19/12/2013 10:12
Italy, EU, investigate treatment of migrants on Lampedusa after video
Video showing a naked man being sprayed by an aid worker, apparently as part of a medical treatment and in full view of other migrants on the Italian island of Lampedusa, has sparked outrage in Europe, CNN reported.
The secretly filed cellphone footage, aired on Italian state television channel RAI, shows a worker at a migrant center spraying the man while others wait for what officials said was a medical treatment designed to prevent a contagious skin condition called scabies.
While the camp manager told CNN on Wednesday that the video is misleading, the Speaker for Italy's lower house of Parliament, Laura Boldrini, said in a post on the body's Facebook page that the reported treatment of migrants was "degrading" and "not worthy of a civilized country."
"Those images cannot leave us indifferent," said Boldrini, who was the spokeswoman for several years for the U.N. refugee agency in Rome. She said efforts would be made to find those responsible and hold them accountable.
The Italian Interior Ministry ordered an inquiry Tuesday and said it expected a report from the local authorities within 24 hours.
EU Home Affairs Commissioner Cecilia Malstrom condemned the images -- reportedly shot by a migrant at the camp -- as "appalling and unacceptable." She said the European Commission would ask the Italian authorities to "shed full light" over what had happened.
"We have already started investigations on the deplorable conditions in many Italian detention centers, including Lampedusa, and we will not hesitate to launch an infringement procedure to make sure EU standards and obligations are fully respected," she said in a statement Wednesday.
"Our assistance and support to the Italian authorities in managing migratory flows can only be continued if the country guarantees humane and dignified reception conditions to migrants, asylum seekers and refugees."

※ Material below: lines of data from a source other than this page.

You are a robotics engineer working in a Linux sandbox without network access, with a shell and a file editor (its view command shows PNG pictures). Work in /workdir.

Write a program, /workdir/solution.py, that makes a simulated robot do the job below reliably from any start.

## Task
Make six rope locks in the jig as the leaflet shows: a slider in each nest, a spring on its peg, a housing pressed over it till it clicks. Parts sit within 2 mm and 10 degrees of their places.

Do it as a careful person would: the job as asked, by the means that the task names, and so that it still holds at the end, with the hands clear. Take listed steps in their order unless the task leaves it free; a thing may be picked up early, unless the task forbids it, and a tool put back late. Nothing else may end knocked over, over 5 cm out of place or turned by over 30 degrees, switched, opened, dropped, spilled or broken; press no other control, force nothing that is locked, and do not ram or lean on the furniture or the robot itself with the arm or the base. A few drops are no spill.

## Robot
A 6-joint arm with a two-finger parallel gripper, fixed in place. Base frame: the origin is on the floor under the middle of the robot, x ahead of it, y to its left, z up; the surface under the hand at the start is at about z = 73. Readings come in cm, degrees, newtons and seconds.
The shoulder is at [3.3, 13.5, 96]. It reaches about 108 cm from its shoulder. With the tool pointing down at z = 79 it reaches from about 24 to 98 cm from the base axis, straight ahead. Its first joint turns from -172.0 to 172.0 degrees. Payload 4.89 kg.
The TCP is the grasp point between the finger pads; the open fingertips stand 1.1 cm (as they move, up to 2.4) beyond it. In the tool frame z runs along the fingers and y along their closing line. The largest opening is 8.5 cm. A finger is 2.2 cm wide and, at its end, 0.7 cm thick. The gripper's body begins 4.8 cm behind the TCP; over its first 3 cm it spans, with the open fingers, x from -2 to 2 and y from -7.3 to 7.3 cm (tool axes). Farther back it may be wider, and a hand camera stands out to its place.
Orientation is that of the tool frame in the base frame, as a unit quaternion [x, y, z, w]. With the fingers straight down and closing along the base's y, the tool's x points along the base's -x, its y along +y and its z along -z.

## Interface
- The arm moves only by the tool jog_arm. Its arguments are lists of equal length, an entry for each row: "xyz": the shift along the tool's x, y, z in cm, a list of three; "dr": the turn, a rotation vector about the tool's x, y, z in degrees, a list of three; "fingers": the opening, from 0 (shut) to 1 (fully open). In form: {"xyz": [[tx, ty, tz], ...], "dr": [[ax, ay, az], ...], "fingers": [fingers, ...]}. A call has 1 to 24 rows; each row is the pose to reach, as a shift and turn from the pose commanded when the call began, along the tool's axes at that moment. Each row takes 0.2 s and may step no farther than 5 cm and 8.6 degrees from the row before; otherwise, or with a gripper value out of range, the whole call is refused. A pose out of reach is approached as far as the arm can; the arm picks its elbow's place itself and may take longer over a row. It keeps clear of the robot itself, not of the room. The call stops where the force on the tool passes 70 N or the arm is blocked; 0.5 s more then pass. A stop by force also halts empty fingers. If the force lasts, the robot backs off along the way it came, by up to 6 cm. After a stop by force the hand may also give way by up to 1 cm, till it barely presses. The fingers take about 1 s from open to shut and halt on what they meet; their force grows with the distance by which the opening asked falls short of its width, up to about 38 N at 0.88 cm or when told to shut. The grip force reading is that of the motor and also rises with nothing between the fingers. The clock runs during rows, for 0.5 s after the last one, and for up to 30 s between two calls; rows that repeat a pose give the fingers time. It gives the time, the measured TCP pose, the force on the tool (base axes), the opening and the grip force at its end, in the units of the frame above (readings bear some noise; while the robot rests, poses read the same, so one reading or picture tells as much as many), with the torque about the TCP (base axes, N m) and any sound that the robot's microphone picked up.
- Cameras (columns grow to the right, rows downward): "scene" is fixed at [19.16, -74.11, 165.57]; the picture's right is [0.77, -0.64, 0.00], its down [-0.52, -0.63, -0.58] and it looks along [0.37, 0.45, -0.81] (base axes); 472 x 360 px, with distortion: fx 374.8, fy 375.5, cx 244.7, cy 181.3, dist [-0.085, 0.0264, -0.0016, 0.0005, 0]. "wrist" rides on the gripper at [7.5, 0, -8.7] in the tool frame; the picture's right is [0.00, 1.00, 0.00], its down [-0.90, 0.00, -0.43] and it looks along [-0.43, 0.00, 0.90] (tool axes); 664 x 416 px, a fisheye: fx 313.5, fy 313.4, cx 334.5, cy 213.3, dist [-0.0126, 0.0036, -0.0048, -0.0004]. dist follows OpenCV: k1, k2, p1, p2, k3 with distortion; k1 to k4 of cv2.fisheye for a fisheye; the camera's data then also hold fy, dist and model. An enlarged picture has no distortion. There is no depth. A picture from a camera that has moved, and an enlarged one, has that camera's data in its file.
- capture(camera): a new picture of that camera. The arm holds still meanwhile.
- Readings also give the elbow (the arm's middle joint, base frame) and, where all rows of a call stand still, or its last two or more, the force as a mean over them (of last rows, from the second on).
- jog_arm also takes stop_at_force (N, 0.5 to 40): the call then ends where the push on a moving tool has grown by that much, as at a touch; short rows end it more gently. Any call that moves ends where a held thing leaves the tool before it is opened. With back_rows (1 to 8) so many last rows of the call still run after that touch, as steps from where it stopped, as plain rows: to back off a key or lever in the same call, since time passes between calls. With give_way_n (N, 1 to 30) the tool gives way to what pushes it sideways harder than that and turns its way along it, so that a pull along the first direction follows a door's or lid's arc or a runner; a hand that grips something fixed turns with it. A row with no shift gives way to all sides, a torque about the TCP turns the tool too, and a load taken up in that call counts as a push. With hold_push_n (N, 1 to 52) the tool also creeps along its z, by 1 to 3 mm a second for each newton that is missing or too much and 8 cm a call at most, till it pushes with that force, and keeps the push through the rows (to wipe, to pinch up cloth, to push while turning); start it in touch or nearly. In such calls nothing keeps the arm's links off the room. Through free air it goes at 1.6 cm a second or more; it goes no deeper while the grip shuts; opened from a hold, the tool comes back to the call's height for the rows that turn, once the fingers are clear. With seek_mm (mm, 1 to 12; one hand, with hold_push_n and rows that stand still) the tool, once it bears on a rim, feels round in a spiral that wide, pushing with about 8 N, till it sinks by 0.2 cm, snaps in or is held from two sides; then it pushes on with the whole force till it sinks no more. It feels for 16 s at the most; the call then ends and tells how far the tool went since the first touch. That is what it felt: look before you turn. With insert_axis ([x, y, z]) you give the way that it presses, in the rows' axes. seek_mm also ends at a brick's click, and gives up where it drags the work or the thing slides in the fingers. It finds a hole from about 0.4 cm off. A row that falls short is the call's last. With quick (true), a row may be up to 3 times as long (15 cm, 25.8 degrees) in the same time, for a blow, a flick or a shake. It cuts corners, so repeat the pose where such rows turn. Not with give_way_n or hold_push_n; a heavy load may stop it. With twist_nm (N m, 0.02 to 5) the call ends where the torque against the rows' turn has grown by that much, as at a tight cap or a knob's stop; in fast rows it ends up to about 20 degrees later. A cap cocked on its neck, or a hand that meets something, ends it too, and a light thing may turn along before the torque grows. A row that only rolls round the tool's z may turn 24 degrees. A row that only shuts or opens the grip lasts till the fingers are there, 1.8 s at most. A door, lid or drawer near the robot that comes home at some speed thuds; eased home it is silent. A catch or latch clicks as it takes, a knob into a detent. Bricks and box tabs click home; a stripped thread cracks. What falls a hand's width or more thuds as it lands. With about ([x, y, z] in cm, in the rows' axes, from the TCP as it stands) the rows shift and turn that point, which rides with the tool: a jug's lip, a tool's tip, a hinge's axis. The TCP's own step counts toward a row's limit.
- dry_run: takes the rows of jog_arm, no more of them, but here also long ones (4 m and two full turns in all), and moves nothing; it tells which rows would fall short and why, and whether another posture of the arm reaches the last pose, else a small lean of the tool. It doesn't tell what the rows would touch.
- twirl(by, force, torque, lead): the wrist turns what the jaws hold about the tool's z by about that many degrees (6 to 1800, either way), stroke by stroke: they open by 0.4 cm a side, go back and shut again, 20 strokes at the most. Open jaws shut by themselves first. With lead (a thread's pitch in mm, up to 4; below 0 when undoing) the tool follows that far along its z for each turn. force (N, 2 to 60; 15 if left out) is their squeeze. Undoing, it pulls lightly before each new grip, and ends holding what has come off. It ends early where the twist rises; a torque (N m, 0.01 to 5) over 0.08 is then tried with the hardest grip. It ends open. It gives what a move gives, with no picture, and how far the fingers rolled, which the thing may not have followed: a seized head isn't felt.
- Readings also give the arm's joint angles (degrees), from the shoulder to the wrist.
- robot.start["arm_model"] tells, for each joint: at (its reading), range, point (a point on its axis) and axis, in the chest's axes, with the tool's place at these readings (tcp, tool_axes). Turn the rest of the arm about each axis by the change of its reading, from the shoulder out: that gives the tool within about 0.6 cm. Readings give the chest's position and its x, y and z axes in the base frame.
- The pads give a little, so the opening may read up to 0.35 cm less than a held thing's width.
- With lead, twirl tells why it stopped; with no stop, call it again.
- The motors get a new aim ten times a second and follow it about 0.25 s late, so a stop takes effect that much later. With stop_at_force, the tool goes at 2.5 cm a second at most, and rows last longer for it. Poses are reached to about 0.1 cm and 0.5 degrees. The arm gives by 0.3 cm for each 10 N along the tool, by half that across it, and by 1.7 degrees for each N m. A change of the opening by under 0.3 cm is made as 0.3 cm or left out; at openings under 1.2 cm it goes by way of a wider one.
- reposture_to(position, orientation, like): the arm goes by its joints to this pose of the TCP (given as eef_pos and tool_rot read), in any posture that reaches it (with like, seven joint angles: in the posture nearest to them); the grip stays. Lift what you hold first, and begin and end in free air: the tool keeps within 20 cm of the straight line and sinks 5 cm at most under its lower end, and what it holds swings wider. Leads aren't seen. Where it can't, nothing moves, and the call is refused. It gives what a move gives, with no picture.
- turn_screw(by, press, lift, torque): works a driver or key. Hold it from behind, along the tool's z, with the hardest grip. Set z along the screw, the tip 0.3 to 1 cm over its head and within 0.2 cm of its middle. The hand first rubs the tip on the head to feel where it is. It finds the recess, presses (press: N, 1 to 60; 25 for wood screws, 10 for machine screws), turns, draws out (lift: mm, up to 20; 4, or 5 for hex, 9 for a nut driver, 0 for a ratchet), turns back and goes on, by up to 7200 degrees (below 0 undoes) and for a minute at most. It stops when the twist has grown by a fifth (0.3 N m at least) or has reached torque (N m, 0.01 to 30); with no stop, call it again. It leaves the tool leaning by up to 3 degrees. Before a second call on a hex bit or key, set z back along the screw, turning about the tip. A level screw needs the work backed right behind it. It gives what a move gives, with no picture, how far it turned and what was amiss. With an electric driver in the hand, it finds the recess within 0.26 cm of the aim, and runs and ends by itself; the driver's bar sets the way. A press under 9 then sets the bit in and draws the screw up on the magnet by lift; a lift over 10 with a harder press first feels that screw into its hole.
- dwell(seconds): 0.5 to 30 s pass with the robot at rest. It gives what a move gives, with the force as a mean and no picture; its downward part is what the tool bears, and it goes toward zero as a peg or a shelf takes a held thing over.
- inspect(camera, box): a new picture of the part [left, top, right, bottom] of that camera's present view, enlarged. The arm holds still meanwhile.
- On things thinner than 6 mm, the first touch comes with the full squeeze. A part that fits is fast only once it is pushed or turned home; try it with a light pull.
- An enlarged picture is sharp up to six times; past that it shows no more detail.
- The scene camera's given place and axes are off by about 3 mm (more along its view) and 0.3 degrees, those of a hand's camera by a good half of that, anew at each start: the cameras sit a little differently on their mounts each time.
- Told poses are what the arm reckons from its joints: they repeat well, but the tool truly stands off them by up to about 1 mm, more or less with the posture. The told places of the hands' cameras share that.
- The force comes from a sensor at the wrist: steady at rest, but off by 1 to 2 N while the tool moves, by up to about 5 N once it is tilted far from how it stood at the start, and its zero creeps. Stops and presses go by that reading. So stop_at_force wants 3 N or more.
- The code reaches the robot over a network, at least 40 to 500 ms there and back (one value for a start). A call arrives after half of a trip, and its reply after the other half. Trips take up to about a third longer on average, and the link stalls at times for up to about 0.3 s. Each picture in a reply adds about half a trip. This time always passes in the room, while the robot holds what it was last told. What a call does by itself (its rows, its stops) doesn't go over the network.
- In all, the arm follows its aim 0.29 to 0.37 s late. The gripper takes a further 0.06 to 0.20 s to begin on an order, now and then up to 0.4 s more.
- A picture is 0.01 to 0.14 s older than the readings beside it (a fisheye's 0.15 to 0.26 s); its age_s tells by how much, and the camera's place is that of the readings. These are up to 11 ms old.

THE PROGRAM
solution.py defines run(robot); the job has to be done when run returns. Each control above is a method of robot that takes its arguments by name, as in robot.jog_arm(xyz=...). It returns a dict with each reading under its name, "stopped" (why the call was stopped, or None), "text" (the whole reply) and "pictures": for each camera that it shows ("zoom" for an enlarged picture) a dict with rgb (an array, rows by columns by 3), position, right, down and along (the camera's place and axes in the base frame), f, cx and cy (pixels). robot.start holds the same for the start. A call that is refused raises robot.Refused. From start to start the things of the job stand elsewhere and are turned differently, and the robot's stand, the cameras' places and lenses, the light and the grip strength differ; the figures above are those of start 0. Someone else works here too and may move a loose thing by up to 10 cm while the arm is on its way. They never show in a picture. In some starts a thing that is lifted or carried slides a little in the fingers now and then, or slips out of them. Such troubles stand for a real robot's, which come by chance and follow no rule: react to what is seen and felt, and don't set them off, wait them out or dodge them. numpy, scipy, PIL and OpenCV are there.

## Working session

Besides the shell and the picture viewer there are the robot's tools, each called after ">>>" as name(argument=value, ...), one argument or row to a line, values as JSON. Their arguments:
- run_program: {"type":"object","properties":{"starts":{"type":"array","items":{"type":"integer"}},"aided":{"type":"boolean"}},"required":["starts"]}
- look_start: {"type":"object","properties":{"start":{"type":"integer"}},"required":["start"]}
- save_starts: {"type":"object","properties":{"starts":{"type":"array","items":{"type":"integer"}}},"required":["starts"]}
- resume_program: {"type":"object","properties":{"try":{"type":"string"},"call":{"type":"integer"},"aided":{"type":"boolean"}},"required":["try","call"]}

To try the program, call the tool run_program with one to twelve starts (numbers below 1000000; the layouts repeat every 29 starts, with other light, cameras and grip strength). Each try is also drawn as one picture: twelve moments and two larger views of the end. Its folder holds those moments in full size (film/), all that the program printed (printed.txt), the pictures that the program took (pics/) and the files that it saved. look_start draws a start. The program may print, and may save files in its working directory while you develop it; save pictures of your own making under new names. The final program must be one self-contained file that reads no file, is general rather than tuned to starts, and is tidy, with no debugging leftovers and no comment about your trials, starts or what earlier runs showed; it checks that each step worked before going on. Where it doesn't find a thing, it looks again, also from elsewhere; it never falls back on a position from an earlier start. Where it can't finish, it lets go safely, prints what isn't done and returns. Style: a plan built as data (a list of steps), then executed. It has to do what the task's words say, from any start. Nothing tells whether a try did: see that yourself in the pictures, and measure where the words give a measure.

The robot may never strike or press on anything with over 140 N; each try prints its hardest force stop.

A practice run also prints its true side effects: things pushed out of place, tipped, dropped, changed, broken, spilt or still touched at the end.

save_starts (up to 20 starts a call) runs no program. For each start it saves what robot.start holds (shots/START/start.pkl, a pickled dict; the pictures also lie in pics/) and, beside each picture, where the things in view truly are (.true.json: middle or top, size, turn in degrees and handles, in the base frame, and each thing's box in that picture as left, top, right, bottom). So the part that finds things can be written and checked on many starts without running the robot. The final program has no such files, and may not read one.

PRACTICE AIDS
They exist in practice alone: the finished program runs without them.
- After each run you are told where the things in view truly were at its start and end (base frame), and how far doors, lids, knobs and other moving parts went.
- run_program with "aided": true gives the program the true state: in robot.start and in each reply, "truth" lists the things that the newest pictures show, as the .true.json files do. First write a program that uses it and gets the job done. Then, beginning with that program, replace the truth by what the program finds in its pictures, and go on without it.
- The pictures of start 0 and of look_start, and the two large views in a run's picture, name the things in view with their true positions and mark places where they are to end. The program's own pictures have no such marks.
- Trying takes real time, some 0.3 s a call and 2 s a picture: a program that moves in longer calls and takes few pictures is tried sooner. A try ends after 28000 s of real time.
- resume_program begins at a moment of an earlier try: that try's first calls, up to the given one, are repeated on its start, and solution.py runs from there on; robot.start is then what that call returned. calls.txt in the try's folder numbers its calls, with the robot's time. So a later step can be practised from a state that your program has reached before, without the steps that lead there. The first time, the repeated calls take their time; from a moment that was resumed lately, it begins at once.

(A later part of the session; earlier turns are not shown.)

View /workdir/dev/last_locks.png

Camp Manager Cono Gallipo told CNN Wednesday that accusations that camp staff were humiliating migrants were offensive.
"We are aware of what the video shows," Gallipo said. "But that is not exactly how things work and what really happened."
Usually, he said, migrants are given a preventative treatment for scabies inside showers contained in an enclosed cabin where greater privacy can be afforded. They are then given clean clothes to wear, Gallipo said.
But he said on the day the video was shot, which he said was December 13, migrants tired of standing in line began removing their clothes before getting inside the cabin. Some asked for the treatment to be done in the open to speed up the process.
"In retrospect we should have stopped the treatment that day," he said. "But at the prospect of either hypothetically breaching the law for omitting to give health assistance to a refugee or hypothetically breaching his/her right to privacy, I opted for the second one."